Biotech and Small-Cap Pharma: Pockets of Strength
A handful of biotech names bucked the broader downward drift in this dataset:
- EDIT: +33.2% (1W), +29.4% (1M), +39.9% (3M) - one of the few names positive across all three timeframes
- NKTX: +15.8% (1W), +10.7% (1M), +47.0% (3M)
- MCRB: +13.0% (1W), +5.6% (1M), but -73.0% off its 52-week high, showing the gains are a bounce from deeply depressed levels rather than a return to prior highs
Across this basket of roughly 85 small-cap and penny stocks, the data shows extreme dispersion rather than a common trend. A small number of names - led by FCEL, CLOV, and EDIT - are posting standout multi-month gains. But the majority of the list remains 40% to nearly 100% below 52-week highs, and short-term bounces in names like the cannabis trio don't yet show up in the monthly or quarterly numbers. Several tickers in the original dataset (including MULN, FFIE, GOEV, NKLA, EXPR, SOLO, AYRO, MNTK, IOBT, SGMO, MAXN, and VERB) returned corrupted data and were excluded rather than reported with unreliable figures.
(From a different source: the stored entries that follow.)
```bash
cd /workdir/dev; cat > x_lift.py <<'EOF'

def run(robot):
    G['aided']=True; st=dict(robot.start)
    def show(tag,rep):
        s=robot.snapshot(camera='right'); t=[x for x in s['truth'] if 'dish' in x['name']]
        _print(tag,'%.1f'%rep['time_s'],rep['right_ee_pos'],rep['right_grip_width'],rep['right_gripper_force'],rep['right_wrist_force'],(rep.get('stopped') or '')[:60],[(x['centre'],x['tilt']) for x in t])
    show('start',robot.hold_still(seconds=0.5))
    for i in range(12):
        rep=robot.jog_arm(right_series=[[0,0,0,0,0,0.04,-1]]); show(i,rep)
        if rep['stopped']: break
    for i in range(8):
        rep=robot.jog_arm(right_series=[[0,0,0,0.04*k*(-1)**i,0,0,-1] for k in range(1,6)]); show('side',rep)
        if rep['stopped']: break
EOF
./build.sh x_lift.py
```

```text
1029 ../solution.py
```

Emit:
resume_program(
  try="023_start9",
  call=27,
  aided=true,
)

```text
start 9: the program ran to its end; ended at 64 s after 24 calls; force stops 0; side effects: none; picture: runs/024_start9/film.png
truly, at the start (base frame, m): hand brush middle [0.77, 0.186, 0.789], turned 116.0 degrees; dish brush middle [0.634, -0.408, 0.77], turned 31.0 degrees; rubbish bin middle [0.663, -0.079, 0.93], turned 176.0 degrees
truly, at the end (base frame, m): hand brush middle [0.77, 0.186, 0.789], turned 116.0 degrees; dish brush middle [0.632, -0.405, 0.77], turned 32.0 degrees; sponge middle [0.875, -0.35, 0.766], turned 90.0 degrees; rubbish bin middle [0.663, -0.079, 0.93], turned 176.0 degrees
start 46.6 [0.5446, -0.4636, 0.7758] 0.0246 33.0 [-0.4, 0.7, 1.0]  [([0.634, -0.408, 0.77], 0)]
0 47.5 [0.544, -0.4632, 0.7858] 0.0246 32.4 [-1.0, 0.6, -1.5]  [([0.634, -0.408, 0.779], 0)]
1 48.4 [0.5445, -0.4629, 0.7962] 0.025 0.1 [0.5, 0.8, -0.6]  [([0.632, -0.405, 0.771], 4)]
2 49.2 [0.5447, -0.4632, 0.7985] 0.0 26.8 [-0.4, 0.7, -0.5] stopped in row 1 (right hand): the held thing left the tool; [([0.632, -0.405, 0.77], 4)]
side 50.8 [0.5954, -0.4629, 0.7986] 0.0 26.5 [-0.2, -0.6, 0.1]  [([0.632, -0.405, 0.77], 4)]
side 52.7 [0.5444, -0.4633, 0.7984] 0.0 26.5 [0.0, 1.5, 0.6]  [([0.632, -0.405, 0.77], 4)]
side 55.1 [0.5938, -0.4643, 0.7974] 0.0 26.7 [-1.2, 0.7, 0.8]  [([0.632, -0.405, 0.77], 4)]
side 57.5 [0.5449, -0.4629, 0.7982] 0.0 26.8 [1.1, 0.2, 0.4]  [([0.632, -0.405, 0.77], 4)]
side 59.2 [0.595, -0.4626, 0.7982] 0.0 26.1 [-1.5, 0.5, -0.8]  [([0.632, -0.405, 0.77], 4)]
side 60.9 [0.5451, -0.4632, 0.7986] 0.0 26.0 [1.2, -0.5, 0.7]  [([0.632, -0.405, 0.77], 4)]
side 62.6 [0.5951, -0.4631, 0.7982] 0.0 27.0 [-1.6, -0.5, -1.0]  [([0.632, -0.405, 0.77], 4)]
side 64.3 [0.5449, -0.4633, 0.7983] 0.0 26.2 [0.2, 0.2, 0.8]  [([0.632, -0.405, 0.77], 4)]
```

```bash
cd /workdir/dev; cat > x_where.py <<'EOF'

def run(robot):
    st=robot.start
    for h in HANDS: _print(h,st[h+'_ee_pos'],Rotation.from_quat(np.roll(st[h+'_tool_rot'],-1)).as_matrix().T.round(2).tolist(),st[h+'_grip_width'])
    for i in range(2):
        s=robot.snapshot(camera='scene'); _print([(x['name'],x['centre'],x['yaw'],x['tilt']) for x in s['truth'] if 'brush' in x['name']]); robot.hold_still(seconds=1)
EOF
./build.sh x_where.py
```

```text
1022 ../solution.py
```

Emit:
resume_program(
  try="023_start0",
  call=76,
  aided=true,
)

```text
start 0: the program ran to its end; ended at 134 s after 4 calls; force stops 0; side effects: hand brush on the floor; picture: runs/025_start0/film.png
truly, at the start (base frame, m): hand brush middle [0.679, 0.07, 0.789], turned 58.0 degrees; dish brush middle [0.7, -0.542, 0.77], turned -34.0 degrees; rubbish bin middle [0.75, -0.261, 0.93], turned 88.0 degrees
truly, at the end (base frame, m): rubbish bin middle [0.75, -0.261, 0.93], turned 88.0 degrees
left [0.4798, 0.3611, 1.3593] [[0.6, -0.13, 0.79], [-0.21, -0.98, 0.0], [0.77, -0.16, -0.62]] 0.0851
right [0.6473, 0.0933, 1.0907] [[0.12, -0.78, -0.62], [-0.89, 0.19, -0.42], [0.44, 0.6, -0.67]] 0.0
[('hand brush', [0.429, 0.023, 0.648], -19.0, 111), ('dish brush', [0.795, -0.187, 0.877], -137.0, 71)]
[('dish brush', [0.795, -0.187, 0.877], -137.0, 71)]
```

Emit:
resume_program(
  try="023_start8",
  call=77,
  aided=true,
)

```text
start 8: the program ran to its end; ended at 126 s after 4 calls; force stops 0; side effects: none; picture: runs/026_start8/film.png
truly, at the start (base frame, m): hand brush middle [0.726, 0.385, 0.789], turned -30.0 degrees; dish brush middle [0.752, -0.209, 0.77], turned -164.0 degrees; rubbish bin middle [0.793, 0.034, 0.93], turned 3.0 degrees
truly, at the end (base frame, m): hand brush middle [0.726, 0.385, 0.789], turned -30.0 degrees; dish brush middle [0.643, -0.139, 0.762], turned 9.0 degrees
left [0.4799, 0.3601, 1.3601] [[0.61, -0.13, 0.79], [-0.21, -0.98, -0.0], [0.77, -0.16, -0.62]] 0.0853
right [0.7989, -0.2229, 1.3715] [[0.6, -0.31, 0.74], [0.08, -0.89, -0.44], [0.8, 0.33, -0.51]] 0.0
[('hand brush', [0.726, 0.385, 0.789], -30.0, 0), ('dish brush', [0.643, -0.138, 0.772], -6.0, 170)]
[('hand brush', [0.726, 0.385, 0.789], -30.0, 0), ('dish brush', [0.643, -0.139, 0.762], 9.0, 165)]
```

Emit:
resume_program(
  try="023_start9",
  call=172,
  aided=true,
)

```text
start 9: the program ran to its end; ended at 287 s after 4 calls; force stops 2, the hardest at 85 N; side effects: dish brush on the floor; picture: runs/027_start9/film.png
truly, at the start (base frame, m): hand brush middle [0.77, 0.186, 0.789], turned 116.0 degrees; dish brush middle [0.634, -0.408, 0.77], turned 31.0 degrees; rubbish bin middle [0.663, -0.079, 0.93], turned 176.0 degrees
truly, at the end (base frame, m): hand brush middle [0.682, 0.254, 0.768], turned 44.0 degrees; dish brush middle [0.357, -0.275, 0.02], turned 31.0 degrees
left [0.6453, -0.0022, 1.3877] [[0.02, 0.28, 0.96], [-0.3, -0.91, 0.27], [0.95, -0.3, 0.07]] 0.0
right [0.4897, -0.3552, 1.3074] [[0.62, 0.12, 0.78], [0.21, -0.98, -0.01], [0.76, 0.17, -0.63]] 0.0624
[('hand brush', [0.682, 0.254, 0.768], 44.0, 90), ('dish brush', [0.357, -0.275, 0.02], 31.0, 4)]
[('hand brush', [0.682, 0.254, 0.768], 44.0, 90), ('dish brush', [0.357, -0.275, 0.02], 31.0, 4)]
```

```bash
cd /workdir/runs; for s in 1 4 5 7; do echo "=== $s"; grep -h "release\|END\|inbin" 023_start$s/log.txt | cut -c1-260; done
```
Disclaimer: This article is for informational and educational purposes only and does not constitute financial, investment, or trading advice. Small-cap and penny stocks carry substantially higher volatility and risk than larger, more established companies, including the risk of significant or total loss of principal. Historical returns, including the 1-week, 1-month, and 3-month figures referenced above, do not predict future performance. Marketshost.com and its authors are not registered financial advisors, brokers, or tax professionals. Readers should conduct their own independent research and consult a licensed financial advisor before making any investment decisions.